It was four in the afternoon of Friday, September 17, 1909. When they had reached England the previous morning, the sun gave the cliffs of Dover the sheen of an iceberg. Now the weather had changed to a malignant misty drizzle, which soaked its way through garments with the persistence of mites through cheese, and steadily cleansed the stagnant chimney-smoke of its soot for deposit on starched collars and elaborate hats.
Eliot seemed to Nancy patriotically proud of this perversity in the weather. She held an umbrella, the other hand gathering her skirt from the slimy roadway as he seized her elbow.
The London traffic was its most chaotic of the century, horsepower competing with horse.

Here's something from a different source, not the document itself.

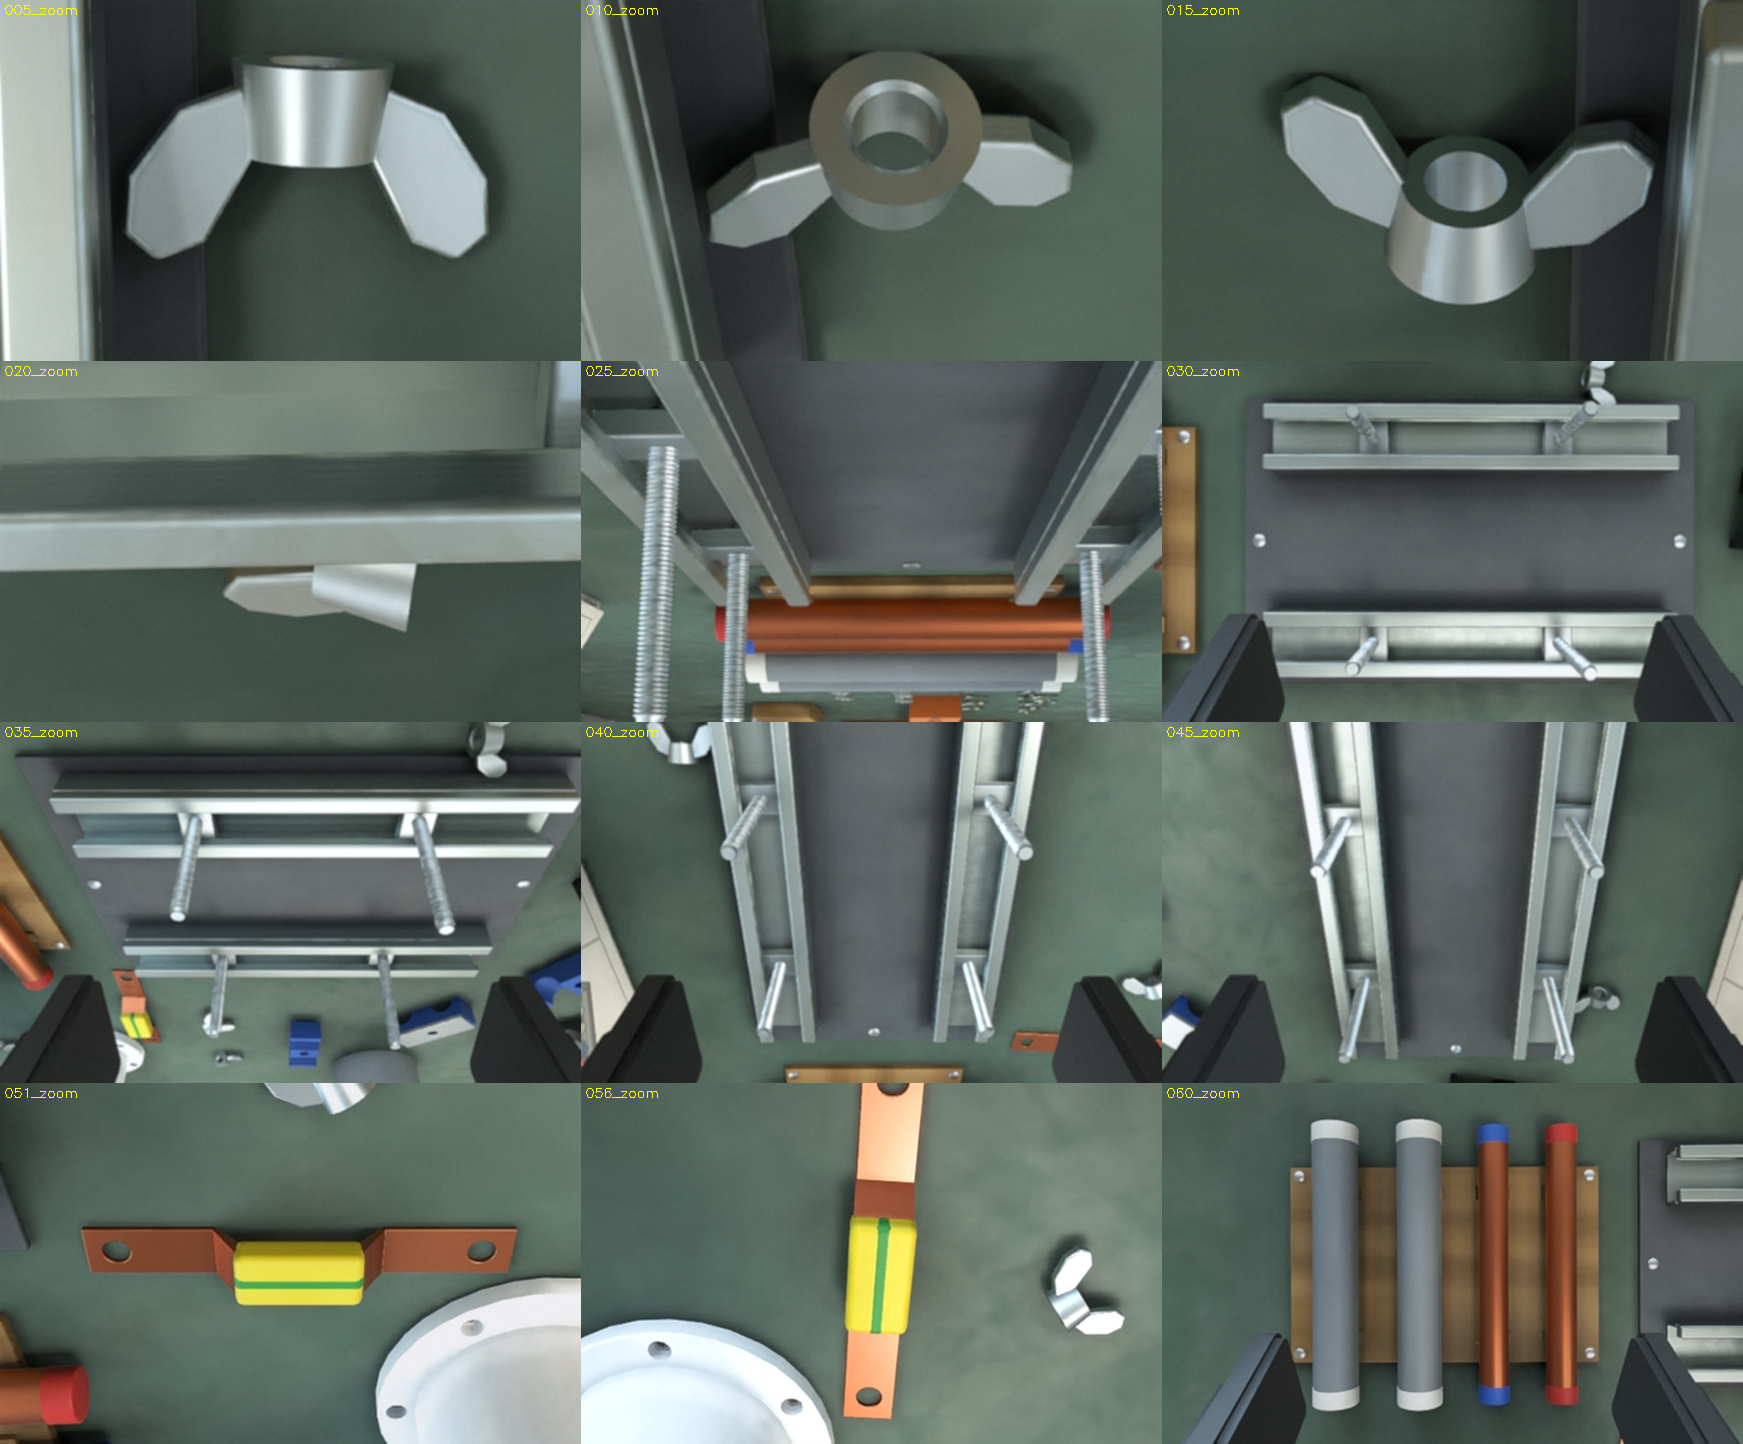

The nimble two-wheeled hansoms, the roomier four-wheeled 'growlers', the smart coupй 'fly' hired from the livery stable (seven-and-sixpence one horse, twelve-and-sixpence two), were being jostled from the streets by the taximeter motor-cabs, far faster despite the 20 miles per hour speed limit. The horse-drawn omnibuses were being ignored for the scarlet motor ones of the London General Omnibus Company, to be stopped anywhere, the 'garden seats' on the open tops advertised as freely patronized by ladies.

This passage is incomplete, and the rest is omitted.